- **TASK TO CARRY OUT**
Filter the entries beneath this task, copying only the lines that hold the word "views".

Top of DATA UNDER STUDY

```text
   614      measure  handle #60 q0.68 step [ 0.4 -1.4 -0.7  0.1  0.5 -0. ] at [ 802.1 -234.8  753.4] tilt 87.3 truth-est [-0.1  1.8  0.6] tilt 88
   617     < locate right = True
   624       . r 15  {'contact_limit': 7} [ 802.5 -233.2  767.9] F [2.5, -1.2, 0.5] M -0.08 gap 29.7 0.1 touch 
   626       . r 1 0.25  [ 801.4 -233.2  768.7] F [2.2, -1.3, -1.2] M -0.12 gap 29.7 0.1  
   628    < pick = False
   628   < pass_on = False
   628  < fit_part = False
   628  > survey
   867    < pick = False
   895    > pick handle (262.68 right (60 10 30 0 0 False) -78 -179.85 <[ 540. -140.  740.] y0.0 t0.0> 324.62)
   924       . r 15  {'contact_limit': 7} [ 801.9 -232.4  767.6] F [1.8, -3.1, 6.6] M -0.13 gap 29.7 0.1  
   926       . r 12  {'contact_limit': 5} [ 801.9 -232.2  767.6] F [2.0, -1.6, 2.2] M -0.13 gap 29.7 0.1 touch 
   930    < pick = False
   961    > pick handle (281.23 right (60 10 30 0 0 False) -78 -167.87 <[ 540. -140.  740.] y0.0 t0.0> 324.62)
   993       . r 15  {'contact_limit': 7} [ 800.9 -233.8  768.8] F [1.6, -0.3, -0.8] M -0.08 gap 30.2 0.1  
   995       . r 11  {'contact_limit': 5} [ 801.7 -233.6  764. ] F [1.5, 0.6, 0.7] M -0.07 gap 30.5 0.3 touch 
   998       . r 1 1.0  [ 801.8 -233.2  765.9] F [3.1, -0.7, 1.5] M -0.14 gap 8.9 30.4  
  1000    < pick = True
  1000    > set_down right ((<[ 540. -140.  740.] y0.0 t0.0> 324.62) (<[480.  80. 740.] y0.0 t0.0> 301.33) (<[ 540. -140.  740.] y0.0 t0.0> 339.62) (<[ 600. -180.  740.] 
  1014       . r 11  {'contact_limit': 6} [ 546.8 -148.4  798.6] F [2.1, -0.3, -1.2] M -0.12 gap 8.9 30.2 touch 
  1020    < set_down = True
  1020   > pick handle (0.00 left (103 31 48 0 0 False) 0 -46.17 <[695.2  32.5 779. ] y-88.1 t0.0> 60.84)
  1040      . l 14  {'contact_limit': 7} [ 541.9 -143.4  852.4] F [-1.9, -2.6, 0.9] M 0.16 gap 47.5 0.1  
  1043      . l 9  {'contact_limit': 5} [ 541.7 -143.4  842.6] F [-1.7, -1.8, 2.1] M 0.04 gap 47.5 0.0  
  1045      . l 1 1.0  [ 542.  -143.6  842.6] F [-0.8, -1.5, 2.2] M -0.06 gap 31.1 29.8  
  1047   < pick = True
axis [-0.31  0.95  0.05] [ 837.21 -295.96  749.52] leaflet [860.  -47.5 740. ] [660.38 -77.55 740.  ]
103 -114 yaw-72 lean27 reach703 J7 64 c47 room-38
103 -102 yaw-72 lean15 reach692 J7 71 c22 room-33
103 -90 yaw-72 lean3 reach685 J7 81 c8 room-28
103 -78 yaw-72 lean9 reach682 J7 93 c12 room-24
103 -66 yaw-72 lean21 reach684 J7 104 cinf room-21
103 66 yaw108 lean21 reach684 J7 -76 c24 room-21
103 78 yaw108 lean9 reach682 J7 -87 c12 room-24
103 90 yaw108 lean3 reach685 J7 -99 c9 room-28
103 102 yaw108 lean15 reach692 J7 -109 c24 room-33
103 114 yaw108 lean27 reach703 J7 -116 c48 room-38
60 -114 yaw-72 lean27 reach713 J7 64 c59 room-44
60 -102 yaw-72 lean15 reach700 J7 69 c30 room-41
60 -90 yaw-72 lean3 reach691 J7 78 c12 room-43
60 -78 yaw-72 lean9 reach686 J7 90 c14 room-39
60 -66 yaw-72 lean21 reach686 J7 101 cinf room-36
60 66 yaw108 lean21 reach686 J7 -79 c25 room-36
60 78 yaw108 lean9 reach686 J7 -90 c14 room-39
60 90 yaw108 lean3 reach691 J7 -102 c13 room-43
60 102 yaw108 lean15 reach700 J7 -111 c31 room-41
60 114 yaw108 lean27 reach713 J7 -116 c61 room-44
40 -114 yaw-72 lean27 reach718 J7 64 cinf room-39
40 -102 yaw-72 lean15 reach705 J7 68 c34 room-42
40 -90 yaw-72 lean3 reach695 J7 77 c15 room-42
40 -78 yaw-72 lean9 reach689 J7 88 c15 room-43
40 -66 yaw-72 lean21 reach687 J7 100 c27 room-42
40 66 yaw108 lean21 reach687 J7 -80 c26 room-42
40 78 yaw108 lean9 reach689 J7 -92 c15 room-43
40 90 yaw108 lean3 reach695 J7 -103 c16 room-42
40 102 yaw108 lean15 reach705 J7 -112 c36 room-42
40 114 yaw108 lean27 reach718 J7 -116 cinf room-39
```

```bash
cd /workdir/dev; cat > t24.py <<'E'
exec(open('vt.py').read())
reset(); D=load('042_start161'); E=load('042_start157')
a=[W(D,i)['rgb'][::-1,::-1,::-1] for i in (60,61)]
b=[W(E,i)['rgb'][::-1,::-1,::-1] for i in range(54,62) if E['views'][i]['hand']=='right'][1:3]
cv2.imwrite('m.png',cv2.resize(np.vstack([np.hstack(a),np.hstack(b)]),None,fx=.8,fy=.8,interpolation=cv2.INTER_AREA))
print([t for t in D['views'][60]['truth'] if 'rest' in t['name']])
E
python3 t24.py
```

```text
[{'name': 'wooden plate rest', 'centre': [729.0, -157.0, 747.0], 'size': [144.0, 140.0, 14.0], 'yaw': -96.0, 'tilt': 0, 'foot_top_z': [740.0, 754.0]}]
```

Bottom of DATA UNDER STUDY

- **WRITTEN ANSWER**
b=[W(E,i)['rgb'][::-1,::-1,::-1] for i in range(54,62) if E['views'][i]['hand']=='right'][1:3]
print([t for t in D['views'][60]['truth'] if 'rest' in t['name']])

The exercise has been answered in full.